The sheriff's office this morning put out a lookout for Ortiz.


Brick, an 81-year-old Franciscan nun, is an institution in the community for her work with immigrants and other less fortunate residents. Her Stillpoint House of Prayer provides utility payment and other assistance to the needy, and just last month she was honored for her work with Project Light, which provides educational and other services for immigrants. Each year, she collects shoes for immigrant children about to go back to school.

Reporter/columnist Vin Mannix -- who is reporting on the attack on Brick and the reaction of those who know her and the suspect for Bradenton.com and Thursday's Bradenton Herald --  wrote this about Brick in a story just last month:
BRADENTON -- It’s tough to say no to Sister Nora Brick.

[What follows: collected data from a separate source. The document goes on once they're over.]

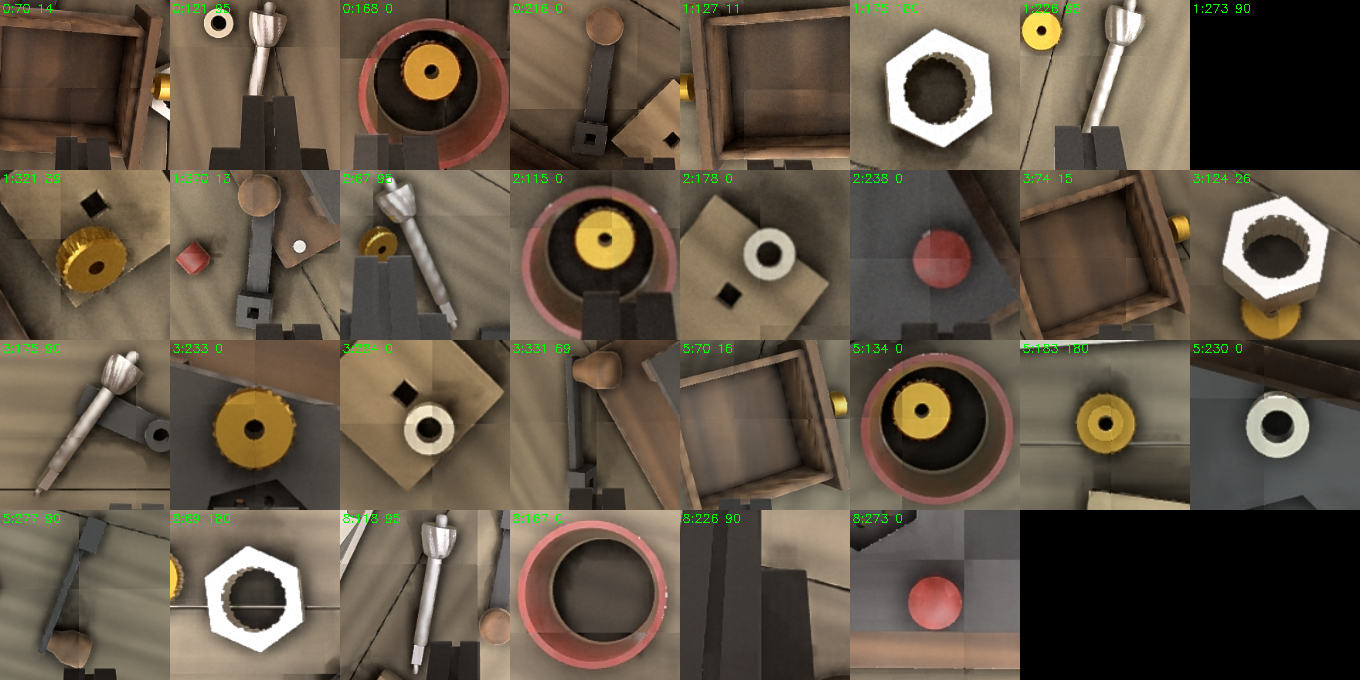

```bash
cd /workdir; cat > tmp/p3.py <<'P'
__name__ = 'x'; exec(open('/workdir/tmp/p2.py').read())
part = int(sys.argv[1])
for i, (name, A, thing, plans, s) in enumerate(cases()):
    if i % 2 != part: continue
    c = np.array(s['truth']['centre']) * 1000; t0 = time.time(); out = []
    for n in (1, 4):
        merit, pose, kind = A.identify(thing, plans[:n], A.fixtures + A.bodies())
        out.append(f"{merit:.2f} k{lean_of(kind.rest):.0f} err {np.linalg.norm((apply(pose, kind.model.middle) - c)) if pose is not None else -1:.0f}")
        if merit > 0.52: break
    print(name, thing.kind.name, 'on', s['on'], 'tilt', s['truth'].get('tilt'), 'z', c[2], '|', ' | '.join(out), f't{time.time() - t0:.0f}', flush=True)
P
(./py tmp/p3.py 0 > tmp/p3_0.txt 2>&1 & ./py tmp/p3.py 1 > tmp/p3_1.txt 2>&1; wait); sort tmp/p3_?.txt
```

Luz Corcuera found that 10 years ago when she met the persuasive Franciscan nun from Ireland’s County Kerry.

It was at Project Light Literacy Center, which Brick founded in 1995 in a humble storefront on 14th Street West to teach English to migrants.

Corcuera, now president of its board of directors, chuckled at the memory after they honored Brick Tuesday.

“You know how it goes,” said the program director for Healthy Start of Manatee County. “Sister Nora tells you, ‘My dear, could you give me a hand with this ...’ and then you can never get away from her."

Ann Griffin, who, along with husband Ed, helped Brick start Project Light agreed.

“You cannot say no, nor do you want to,” the board member said.

“You want to emulate her,” said Monica Hubbard, a longtime Project Light teacher.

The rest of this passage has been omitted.